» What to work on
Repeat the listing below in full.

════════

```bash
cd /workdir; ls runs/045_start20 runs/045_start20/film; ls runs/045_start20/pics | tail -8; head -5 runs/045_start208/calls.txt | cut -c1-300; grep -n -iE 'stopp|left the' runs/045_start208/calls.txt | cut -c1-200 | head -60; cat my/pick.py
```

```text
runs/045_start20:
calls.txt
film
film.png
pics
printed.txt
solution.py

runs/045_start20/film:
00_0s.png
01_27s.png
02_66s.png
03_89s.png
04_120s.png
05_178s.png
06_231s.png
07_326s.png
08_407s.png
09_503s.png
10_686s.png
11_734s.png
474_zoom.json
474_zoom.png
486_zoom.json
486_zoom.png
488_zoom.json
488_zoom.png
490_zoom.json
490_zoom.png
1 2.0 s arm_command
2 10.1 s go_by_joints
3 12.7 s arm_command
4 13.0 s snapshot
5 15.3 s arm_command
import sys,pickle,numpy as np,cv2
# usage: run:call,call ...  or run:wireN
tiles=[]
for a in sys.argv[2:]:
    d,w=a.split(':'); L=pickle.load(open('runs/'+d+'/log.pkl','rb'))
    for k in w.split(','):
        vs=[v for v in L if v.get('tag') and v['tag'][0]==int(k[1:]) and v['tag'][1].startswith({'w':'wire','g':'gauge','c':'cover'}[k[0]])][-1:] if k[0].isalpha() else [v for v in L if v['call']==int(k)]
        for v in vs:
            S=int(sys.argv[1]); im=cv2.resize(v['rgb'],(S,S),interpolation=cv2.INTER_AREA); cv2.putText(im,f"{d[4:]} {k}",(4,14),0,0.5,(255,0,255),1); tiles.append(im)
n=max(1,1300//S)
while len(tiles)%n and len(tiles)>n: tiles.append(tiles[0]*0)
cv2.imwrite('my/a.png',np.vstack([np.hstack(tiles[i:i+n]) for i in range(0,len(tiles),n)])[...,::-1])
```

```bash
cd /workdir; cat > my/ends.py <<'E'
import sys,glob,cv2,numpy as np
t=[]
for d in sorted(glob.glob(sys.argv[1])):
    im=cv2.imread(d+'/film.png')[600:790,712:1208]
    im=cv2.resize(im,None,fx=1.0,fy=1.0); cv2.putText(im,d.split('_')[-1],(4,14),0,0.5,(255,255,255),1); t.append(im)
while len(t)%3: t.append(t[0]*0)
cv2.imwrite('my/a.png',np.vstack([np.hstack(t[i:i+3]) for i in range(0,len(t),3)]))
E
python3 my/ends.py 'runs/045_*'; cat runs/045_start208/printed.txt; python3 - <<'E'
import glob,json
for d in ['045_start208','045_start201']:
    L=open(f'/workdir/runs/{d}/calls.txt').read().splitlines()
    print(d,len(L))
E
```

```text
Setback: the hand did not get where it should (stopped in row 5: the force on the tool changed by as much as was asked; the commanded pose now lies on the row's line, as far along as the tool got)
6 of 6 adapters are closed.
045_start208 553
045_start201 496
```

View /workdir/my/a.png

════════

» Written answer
```bash
cd /workdir; ls runs/045_start20 runs/045_start20/film; ls runs/045_start20/pics | tail -8; head -5 runs/045_start208/calls.txt | cut -c1-300; grep -n -iE 'stopp|left the' runs/045_start208/calls.txt | cut -c1-200 | head -60; cat my/pick.py
```

```text
runs/045_start20:
calls.txt
film
film.png
pics
printed.txt
solution.py

runs/045_start20/film:
00_0s.png
01_27s.png
02_66s.png
03_89s.png
04_120s.png
05_178s.png
06_231s.png
07_326s.png
08_407s.png
09_503s.png
10_686s.png
11_734s.png
474_zoom.json
474_zoom.png
486_zoom.json
486_zoom.png
488_zoom.json
488_zoom.png
490_zoom.json
490_zoom.png
1 2.0 s arm_command
2 10.1 s go_by_joints
3 12.7 s arm_command
4 13.0 s snapshot
5 15.3 s arm_command
import sys,pickle,numpy as np,cv2
# usage: run:call,call ...  or run:wireN
tiles=[]
for a in sys.argv[2:]:
    d,w=a.split(':'); L=pickle.load(open('runs/'+d+'/log.pkl','rb'))
    for k in w.split(','):
        vs=[v for v in L if v.get('tag') and v['tag'][0]==int(k[1:]) and v['tag'][1].startswith({'w':'wire','g':'gauge','c':'cover'}[k[0]])][-1:] if k[0].isalpha() else [v for v in L if v['call']==int(k)]
        for v in vs:
            S=int(sys.argv[1]); im=cv2.resize(v['rgb'],(S,S),interpolation=cv2.INTER_AREA); cv2.putText(im,f"{d[4:]} {k}",(4,14),0,0.5,(255,0,255),1); tiles.append(im)
n=max(1,1300//S)
while len(tiles)%n and len(tiles)>n: tiles.append(tiles[0]*0)
cv2.imwrite('my/a.png',np.vstack([np.hstack(tiles[i:i+n]) for i in range(0,len(tiles),n)])[...,::-1])
```

```bash
cd /workdir; cat > my/ends.py <<'E'
import sys,glob,cv2,numpy as np
t=[]
for d in sorted(glob.glob(sys.argv[1])):
    im=cv2.imread(d+'/film.png')[600:790,712:1208]
    im=cv2.resize(im,None,fx=1.0,fy=1.0); cv2.putText(im,d.split('_')[-1],(4,14),0,0.5,(255,255,255),1); t.append(im)
while len(t)%3: t.append(t[0]*0)
cv2.imwrite('my/a.png',np.vstack([np.hstack(t[i:i+3]) for i in range(0,len(t),3)]))
E
python3 my/ends.py 'runs/045_*'; cat runs/045_start208/printed.txt; python3 - <<'E'
import glob,json
for d in ['045_start208','045_start201']:
    L=open(f'/workdir/runs/{d}/calls.txt').read().splitlines()
    print(d,len(L))
E
```

```text
Setback: the hand did not get where it should (stopped in row 5: the force on the tool changed by as much as was asked; the commanded pose now lies on the row's line, as far along as the tool got)
6 of 6 adapters are closed.
045_start208 553
045_start201 496
```

View /workdir/my/a.png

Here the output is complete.